Paper 2016/654

Interpolating Predicate and Functional Encryption from Learning With Errors

Shweta Agrawal

Abstract

We construct a functional encryption scheme for circuits which achieves a notion of security that interpolates predicate and functional encryption. Our scheme is secure based on the subexponential learning with errors (LWE) assumption. Our construction simultaneously achieves and improves upon the security of the current best known, and incomparable, constructions from standard assumptions, namely the predicate encryption scheme of Gorbunov, Vaikuntanathan and Wee (CRYPTO 2015) and the reusable garbled circuits scheme of Goldwasser, Kalai, Popa, Vaikuntanathan and Zeldovich (STOC 2013). Our contributions may be summarized as follows: 1. We show that existing LWE based predicate encryption schemes [AFV11, GVW15] are completely insecure against a general functional encryption adversary (i.e. in the “strong attribute hiding” game).
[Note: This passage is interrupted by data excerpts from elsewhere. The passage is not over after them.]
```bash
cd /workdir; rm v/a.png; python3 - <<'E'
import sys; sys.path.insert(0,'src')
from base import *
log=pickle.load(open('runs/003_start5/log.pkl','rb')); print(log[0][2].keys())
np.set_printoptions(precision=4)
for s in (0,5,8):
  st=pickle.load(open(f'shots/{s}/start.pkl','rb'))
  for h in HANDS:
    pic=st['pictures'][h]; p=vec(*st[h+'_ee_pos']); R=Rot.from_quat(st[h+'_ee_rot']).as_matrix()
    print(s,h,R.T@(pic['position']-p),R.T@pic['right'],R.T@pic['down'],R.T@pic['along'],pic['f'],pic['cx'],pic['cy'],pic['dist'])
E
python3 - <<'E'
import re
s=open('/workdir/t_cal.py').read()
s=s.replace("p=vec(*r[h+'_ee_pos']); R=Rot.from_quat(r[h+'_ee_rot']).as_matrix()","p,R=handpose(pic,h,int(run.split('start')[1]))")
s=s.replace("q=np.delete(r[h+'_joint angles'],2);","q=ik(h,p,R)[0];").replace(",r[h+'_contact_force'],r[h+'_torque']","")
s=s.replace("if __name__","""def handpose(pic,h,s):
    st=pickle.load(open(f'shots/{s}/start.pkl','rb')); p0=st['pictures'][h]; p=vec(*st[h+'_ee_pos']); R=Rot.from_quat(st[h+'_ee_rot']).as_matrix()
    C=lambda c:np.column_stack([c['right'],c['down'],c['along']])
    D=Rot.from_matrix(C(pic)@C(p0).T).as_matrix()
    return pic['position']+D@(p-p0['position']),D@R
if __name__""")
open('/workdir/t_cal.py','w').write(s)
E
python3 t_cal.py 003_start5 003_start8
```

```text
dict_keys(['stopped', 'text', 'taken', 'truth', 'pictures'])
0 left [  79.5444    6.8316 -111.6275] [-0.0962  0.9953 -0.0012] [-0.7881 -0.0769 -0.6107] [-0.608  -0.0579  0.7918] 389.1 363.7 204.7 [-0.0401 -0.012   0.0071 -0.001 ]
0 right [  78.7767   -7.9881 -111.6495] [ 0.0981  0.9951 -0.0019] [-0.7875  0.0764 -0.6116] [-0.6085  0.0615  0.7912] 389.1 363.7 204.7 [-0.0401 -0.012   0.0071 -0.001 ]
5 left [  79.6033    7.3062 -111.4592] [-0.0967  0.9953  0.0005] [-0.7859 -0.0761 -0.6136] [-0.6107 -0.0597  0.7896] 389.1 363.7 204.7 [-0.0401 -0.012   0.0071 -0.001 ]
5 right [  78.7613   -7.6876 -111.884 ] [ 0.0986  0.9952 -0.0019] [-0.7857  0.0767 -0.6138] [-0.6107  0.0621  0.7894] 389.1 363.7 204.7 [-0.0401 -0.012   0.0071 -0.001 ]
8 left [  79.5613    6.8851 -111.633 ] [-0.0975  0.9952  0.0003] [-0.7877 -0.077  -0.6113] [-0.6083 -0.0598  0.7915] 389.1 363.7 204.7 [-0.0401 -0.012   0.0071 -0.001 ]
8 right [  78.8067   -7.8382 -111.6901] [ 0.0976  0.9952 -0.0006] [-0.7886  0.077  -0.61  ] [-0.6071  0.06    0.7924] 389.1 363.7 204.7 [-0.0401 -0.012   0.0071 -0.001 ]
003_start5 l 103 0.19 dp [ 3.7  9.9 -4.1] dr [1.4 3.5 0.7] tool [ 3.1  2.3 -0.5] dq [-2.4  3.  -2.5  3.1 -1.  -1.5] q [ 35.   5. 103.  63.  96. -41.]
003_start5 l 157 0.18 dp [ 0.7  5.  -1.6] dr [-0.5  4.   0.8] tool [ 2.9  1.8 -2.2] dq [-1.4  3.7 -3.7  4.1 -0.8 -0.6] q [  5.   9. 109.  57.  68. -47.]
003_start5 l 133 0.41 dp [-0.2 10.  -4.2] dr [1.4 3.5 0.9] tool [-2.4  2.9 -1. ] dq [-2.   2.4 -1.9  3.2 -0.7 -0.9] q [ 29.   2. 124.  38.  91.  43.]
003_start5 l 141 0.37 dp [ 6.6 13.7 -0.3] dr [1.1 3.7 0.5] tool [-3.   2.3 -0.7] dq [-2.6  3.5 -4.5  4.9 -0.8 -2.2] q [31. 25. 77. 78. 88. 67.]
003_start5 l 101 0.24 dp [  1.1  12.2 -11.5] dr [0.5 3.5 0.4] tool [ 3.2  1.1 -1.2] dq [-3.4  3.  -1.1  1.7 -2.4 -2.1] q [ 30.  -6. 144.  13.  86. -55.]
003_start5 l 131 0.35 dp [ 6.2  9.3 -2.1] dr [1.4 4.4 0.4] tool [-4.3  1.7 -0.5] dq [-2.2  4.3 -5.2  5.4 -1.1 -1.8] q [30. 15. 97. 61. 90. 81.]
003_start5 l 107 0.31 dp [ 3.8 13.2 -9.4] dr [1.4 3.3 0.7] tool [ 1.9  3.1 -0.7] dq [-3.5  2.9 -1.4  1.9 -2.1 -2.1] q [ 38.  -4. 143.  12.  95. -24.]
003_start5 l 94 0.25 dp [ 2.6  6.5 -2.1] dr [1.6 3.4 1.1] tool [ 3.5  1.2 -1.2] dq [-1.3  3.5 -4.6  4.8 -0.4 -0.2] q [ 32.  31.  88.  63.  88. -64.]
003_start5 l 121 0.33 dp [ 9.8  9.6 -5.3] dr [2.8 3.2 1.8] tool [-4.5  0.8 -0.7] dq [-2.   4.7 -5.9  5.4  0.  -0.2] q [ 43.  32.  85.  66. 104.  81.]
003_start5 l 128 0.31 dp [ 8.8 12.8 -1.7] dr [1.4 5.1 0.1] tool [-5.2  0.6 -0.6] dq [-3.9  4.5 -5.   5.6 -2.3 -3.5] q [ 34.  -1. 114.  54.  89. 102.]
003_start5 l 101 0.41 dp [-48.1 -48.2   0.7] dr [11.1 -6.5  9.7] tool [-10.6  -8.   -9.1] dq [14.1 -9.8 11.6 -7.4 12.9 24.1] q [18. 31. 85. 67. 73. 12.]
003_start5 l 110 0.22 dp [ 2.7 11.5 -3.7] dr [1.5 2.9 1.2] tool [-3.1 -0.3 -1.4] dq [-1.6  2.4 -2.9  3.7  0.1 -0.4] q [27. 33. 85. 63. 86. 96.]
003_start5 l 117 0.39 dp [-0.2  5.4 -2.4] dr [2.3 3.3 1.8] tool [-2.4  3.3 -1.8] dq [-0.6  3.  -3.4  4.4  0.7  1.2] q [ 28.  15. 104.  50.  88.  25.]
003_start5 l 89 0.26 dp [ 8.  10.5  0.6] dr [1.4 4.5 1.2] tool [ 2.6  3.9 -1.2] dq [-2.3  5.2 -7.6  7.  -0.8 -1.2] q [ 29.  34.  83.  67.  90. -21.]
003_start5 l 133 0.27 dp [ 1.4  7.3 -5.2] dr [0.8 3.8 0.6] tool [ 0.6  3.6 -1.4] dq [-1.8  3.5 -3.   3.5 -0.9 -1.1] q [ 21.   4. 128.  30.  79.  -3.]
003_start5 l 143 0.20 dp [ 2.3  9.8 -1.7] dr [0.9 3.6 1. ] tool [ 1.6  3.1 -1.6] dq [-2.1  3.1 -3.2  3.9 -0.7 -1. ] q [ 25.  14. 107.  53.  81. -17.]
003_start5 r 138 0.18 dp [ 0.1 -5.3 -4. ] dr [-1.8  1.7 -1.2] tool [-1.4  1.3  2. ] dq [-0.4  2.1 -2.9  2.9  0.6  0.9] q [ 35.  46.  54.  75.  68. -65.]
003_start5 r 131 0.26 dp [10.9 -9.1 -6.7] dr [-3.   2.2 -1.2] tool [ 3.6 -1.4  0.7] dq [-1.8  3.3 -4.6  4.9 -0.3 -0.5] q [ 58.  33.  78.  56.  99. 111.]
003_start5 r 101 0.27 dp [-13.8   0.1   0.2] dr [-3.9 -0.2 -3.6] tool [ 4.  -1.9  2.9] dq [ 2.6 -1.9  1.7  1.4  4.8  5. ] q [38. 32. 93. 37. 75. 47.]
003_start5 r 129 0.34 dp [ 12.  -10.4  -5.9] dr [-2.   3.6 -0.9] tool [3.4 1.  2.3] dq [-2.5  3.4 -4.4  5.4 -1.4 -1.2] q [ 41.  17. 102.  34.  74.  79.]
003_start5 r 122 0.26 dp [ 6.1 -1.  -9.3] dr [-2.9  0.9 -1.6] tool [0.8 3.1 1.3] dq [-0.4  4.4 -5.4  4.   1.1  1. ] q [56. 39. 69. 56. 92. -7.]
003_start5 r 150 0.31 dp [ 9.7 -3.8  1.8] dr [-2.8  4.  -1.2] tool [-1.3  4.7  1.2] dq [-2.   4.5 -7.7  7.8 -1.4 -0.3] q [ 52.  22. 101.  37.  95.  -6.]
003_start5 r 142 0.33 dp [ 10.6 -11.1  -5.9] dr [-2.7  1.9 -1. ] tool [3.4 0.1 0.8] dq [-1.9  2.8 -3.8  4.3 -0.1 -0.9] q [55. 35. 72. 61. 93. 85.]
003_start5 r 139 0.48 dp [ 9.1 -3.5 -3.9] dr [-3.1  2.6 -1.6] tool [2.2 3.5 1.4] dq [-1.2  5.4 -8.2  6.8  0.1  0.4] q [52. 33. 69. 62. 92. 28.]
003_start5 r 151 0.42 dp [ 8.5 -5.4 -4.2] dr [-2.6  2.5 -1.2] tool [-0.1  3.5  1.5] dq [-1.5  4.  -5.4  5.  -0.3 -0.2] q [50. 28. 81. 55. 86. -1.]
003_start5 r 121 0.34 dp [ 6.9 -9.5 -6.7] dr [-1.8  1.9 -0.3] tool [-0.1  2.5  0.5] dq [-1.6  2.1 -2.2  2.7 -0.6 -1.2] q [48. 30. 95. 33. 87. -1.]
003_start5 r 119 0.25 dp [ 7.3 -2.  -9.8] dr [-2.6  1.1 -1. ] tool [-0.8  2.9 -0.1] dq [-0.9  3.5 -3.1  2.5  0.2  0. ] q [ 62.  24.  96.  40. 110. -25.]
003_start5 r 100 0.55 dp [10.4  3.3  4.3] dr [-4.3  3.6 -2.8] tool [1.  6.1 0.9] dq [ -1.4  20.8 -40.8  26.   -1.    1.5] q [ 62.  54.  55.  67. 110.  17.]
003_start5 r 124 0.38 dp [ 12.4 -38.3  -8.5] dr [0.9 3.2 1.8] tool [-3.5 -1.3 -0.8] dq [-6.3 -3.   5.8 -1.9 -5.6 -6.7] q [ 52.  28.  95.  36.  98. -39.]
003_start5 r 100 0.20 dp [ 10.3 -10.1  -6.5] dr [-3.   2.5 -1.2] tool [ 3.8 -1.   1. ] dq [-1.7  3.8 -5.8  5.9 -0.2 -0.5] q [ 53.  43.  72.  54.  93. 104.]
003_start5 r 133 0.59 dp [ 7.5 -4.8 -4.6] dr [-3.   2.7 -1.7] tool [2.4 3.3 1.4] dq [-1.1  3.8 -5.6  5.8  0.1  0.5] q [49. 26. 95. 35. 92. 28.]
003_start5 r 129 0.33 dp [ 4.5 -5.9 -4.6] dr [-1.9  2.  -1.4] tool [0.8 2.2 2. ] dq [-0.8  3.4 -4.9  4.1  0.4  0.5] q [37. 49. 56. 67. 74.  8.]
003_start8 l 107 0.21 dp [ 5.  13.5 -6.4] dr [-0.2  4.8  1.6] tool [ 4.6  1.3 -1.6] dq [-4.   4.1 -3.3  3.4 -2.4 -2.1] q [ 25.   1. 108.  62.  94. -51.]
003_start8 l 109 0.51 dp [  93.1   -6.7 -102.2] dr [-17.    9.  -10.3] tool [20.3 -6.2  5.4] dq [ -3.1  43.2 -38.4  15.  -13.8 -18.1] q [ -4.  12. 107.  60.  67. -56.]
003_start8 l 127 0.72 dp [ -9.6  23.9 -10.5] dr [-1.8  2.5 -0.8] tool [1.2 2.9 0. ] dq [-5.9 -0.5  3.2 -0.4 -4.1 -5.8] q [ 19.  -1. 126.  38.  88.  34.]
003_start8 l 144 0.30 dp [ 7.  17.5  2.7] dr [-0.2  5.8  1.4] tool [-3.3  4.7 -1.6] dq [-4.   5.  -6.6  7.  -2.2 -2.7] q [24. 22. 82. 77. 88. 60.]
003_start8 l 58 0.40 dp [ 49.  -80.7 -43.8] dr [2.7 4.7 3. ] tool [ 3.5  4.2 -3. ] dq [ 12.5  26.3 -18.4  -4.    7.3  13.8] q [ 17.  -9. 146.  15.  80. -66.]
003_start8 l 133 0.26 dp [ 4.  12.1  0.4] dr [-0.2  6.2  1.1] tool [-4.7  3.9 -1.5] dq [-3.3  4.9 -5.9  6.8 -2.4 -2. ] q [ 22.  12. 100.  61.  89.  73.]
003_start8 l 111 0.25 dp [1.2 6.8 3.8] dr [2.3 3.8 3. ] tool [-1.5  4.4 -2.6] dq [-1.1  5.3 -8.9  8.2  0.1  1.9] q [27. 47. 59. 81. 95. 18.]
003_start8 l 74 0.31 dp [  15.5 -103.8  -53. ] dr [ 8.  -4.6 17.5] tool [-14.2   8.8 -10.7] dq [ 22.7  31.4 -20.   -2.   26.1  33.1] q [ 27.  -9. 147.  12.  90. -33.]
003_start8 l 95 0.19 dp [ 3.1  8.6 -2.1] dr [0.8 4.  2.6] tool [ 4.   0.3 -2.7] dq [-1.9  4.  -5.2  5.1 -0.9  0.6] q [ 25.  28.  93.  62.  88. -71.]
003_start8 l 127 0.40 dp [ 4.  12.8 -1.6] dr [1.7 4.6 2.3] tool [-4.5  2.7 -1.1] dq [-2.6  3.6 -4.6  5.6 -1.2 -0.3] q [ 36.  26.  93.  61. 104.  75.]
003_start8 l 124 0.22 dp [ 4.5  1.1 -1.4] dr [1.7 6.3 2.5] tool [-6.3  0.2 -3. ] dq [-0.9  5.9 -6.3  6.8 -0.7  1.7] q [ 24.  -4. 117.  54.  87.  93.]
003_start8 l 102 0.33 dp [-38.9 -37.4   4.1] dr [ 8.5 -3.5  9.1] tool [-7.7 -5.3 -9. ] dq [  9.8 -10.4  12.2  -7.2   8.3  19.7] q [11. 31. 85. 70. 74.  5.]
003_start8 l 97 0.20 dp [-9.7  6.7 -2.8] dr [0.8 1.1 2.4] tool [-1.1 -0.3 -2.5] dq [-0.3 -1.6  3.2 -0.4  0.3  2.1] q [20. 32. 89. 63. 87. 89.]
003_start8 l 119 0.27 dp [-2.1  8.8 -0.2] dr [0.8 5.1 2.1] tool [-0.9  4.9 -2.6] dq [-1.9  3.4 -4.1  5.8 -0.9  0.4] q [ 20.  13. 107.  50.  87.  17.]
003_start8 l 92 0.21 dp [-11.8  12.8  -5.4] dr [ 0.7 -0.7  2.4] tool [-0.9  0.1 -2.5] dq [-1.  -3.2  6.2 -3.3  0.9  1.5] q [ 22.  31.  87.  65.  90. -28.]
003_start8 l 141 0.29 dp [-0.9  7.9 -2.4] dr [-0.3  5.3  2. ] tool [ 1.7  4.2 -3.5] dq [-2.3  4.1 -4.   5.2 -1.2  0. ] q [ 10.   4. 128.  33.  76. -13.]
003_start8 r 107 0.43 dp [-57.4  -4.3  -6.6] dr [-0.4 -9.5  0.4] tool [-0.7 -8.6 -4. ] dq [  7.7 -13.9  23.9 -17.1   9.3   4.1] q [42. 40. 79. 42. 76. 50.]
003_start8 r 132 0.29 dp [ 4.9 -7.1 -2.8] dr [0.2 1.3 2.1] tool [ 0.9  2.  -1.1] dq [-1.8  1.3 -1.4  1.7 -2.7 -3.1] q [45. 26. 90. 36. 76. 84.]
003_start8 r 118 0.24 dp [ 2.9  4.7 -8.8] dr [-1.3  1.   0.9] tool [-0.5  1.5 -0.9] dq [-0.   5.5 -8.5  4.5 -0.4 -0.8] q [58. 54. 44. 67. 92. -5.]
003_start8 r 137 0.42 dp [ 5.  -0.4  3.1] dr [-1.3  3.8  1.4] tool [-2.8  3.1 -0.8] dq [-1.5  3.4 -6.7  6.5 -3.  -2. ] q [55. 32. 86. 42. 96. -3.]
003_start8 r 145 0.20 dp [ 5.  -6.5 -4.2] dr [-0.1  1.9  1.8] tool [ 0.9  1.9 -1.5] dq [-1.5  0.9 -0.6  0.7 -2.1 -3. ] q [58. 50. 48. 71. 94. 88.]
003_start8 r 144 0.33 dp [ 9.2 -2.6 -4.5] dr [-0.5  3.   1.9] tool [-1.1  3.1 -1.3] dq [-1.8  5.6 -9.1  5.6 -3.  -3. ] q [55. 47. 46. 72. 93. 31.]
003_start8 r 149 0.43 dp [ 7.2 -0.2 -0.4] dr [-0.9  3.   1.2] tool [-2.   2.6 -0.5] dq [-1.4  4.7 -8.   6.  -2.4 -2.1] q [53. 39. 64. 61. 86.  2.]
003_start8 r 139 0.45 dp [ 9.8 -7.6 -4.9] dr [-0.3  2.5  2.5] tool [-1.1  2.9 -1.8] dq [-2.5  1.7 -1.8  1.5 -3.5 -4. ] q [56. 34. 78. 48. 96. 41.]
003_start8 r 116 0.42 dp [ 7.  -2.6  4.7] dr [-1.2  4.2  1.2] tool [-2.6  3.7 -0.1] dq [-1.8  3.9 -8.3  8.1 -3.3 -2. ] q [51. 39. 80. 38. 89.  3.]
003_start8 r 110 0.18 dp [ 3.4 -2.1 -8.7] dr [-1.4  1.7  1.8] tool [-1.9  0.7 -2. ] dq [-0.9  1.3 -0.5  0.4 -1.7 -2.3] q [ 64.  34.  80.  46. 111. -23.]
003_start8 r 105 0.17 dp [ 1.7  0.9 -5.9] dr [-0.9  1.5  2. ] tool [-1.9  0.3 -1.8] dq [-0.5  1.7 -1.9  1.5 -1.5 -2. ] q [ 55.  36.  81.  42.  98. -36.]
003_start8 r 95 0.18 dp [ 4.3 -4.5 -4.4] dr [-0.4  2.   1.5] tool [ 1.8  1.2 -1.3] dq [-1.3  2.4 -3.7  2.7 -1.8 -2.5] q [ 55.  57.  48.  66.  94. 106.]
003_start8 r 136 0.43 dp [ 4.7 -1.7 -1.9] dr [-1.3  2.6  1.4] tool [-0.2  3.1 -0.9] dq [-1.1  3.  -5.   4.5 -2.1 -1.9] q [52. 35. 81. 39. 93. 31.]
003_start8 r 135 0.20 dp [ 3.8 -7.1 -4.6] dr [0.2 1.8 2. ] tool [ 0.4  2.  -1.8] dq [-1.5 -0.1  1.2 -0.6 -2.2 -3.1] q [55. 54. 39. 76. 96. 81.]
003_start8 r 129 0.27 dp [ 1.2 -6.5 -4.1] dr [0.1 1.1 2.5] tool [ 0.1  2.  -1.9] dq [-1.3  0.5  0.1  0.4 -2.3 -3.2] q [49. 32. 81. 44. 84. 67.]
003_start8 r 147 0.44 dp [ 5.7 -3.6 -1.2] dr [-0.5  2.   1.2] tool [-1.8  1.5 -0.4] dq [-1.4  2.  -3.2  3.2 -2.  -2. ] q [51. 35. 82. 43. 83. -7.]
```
We demonstrate three different attacks, the strongest of which is applicable even to the inner product predicate encryption scheme [AFV11]. Our attacks are practical and allow the attacker to completely recover a from its encryption Enc(a) within a polynomial number of queries. This illustrates that the barrier between predicate and functional encryption is not just a limitation of proof techniques. 2. We provide a new construction that unifies and extends the constructions of Gorbunov et al. [GVW15] and Goldwasser et al. [GTKP+13]. Our construction supports a single “decryption query” as in [GTKP+13] in addition to an unbounded number of “non-decryption queries” as in [GVW15]. In particular, our construction yields an alternate candidate for reusable garbled circuits. 3. We upgrade the security of our construction, as well as [AFV11, GVW15], from selective to semi-adaptive, where the adversary may output the challenge after seeing the public parameters in the security game. Our transformation is generic, and applies to several LWE based selectively secure FE schemes. 4. We generalise the above scheme to support q decryption queries, for any polynomial q which is a-priori fixed. The ciphertext size grows as O(q^2), improving upon the q-query version of [GTKP+13, GVW12] in which the ciphertext size grows as O(q^4). Our ciphertext is succinct in that its size does not depend on the size of the circuit.